Right, I've been digging into this a little deeper. The Semtech sx1231 can output +13dB and has a minimum voltage limit of 1.8V. The sx1231h has a max output of +20dB (100mW), and a minimum voltage of 2.4V.

Now the RFM69 uses a sx1231h (as confirmed by the version number register which is different to the sx1231).
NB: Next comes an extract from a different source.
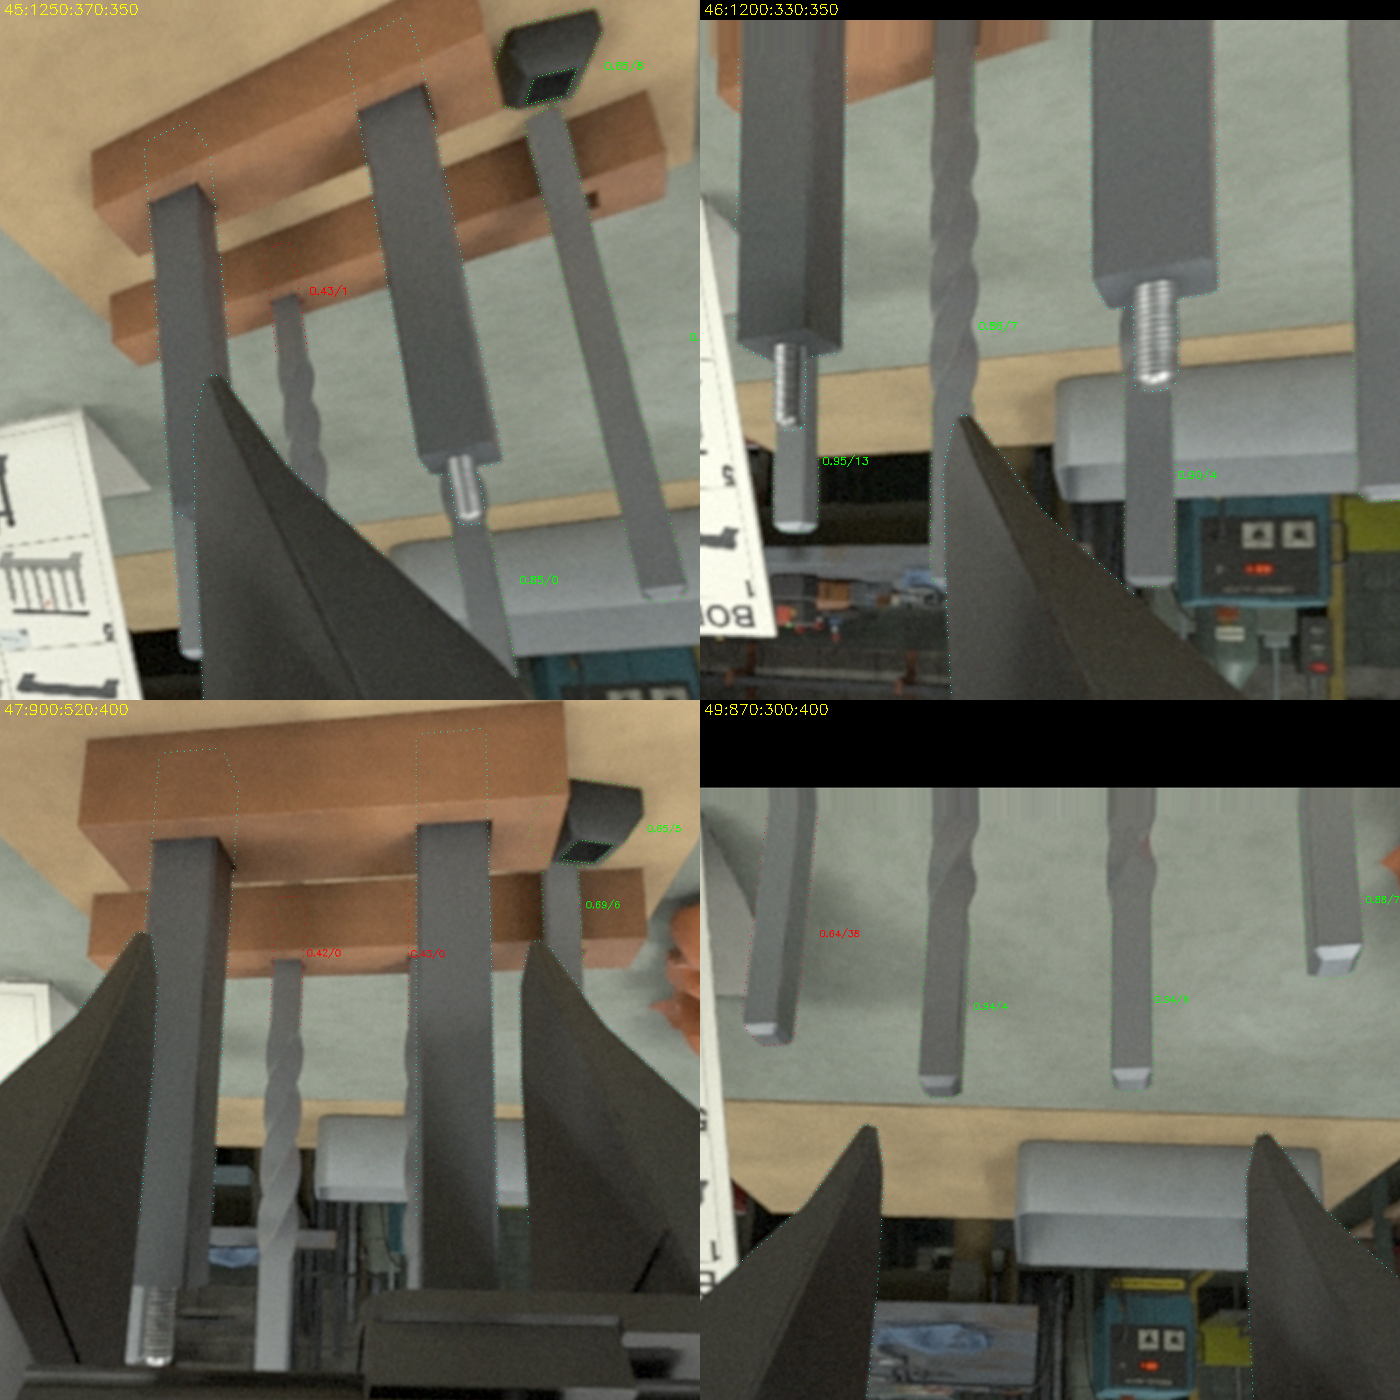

However, the chip is marked RF69, and there is a datasheet for it:
www.orcam.eu/res/Datablad/rf69v12.pdf

This shows that for up to +17dB the voltage can be as low as 1.8V (using PA1 and PA2, normal power settings) . From +17dB to +20dB it uses PA1, PA2 with high power settings and needs 2.4V. So it appears the 2.4V spec is for the full output power using PA1, PA2 and high power settings.

The RFM69CW is restricted to +13dB from the RFIO output, and doesn't use PA1, PA2 or the high power settings, and according to the RF69 datasheet only needs 1.8V. Even though this is missing in the sx1231h datasheet the thing that makes it credible is that the sx1231 is also +13dB without the PA amplifiers and also has a minimum voltage of 1.8V.

Now I'm curious as to what the other 2.4V component is, the RFM69CW and RFM69W have only passives and crystal, unless you're saying it's an oscillator? All the reference designs use a crystal and both pins 4 and 5 of the sx1231h are connected to the device and the other two are ground, so I'm sure it's a crystal.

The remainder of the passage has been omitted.